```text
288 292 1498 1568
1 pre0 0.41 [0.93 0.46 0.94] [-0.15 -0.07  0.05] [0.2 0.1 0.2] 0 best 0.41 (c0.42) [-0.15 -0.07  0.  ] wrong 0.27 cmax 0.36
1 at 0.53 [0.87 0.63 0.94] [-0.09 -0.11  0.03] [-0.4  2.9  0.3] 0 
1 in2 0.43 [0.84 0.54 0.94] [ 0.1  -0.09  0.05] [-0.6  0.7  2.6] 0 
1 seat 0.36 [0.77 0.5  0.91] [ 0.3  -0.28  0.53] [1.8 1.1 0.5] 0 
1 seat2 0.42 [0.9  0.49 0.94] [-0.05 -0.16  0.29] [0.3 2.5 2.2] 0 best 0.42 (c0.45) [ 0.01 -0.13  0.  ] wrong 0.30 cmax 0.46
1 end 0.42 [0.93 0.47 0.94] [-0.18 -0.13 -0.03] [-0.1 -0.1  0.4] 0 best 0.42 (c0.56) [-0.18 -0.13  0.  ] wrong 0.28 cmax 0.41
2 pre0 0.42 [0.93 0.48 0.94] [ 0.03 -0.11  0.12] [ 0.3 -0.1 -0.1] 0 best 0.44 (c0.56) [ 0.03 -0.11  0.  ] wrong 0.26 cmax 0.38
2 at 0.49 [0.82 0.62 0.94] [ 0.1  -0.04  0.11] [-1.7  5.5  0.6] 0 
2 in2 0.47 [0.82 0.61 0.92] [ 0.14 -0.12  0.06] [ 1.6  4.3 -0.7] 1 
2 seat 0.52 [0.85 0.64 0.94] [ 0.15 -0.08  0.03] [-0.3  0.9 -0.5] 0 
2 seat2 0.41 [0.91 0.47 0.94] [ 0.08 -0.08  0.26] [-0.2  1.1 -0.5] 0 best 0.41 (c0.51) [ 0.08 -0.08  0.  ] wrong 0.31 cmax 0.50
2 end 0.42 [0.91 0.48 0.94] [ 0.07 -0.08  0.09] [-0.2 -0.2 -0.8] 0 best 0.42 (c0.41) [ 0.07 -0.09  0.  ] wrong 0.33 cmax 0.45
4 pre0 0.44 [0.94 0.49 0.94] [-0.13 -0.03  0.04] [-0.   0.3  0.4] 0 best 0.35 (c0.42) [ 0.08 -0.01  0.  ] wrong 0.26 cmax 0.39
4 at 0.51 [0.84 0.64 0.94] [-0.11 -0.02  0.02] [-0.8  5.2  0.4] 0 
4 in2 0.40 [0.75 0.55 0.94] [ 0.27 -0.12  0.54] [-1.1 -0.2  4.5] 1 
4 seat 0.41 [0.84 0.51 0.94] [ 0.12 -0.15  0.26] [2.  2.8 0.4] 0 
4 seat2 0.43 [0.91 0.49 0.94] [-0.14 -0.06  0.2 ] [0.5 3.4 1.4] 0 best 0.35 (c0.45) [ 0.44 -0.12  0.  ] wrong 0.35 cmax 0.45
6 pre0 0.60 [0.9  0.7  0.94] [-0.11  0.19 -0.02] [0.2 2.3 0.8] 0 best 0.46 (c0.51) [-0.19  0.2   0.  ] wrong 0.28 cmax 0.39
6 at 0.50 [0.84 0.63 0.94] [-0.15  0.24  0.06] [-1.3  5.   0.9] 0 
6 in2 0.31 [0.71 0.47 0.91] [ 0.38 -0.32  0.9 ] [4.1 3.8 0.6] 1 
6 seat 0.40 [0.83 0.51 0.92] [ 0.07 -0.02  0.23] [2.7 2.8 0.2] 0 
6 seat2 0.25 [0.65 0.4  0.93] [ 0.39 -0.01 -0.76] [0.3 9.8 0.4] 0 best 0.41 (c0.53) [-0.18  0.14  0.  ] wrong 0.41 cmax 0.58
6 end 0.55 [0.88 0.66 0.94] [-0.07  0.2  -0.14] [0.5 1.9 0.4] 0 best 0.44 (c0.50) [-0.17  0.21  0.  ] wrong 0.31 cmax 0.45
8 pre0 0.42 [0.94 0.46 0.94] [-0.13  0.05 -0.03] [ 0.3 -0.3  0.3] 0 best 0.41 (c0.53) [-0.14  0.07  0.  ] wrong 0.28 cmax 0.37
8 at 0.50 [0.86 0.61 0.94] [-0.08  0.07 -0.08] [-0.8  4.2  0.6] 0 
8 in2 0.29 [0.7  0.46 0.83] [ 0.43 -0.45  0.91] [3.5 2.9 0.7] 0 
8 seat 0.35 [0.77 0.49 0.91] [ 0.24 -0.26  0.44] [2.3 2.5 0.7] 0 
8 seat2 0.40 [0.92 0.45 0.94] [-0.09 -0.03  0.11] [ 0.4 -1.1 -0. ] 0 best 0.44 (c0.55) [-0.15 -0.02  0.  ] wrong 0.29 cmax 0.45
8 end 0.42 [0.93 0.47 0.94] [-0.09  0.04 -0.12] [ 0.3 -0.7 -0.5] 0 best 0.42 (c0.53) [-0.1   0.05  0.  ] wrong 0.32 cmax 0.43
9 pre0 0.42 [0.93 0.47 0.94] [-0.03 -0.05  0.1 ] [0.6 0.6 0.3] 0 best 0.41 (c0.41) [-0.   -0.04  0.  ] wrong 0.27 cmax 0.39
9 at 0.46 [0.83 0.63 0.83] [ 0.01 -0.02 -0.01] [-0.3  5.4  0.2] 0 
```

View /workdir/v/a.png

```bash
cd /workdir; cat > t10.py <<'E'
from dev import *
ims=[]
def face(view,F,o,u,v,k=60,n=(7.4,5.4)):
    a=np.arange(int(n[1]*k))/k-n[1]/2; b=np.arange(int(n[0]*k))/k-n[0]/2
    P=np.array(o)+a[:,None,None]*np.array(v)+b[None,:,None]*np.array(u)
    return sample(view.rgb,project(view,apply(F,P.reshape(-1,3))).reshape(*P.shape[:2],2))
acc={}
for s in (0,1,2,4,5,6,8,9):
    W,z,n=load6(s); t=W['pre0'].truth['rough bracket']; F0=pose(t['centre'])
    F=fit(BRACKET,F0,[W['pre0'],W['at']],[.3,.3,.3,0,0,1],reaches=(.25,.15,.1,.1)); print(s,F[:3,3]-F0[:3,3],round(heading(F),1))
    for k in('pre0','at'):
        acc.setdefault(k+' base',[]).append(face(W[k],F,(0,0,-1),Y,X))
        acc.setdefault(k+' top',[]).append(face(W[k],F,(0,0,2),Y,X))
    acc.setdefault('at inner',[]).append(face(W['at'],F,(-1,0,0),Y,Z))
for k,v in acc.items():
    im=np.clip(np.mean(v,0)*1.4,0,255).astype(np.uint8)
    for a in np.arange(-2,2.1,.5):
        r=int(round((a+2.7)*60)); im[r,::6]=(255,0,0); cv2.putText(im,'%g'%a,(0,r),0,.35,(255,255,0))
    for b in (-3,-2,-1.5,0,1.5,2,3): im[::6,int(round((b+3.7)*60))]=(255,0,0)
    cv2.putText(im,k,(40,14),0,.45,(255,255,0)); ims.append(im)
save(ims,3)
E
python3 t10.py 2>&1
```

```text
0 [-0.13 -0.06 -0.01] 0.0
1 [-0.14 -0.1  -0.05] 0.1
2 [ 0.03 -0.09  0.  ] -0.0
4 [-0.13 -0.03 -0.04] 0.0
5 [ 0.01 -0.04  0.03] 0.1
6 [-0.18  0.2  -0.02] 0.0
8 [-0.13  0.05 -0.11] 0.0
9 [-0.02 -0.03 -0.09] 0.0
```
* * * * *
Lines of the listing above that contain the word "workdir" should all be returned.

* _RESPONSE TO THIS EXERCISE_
View /workdir/v/a.png
cd /workdir; cat > t10.py <<'E'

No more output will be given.